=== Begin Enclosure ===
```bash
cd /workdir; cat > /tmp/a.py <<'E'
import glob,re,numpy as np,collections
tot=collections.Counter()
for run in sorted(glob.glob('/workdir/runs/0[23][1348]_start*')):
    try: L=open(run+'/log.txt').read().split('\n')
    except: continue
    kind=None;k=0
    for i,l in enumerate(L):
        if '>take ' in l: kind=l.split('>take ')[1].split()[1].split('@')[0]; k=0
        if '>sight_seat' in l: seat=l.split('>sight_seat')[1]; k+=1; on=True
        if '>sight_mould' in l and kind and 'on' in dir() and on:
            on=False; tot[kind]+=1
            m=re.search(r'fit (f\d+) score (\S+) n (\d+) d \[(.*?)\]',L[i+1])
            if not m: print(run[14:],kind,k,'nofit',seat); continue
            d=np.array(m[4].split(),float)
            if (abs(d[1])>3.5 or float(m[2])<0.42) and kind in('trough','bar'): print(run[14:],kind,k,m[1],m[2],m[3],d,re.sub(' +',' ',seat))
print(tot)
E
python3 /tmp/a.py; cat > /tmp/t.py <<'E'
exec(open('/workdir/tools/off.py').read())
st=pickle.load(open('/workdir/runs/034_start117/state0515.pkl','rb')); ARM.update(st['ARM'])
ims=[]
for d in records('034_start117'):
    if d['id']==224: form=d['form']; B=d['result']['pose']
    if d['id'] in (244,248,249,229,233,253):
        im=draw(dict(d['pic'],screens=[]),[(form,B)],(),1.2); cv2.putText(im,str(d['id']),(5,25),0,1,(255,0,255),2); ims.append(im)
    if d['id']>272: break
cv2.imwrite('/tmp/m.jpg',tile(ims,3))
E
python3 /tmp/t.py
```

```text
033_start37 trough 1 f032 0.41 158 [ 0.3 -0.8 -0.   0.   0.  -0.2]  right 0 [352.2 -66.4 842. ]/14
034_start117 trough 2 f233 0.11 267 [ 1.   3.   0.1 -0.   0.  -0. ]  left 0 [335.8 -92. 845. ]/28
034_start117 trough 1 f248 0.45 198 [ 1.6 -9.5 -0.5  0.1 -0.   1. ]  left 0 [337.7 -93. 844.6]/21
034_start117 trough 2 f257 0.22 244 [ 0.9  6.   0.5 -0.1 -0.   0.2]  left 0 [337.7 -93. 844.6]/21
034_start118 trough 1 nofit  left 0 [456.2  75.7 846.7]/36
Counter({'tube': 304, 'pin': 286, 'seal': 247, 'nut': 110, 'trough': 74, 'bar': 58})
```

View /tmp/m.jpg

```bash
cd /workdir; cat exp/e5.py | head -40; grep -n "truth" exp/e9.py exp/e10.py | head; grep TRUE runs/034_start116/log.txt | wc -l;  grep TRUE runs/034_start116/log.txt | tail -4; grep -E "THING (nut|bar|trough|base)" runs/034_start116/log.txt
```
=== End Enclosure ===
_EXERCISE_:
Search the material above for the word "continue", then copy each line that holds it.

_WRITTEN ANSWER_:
    except: continue
            if not m: print(run[14:],kind,k,'nofit',seat); continue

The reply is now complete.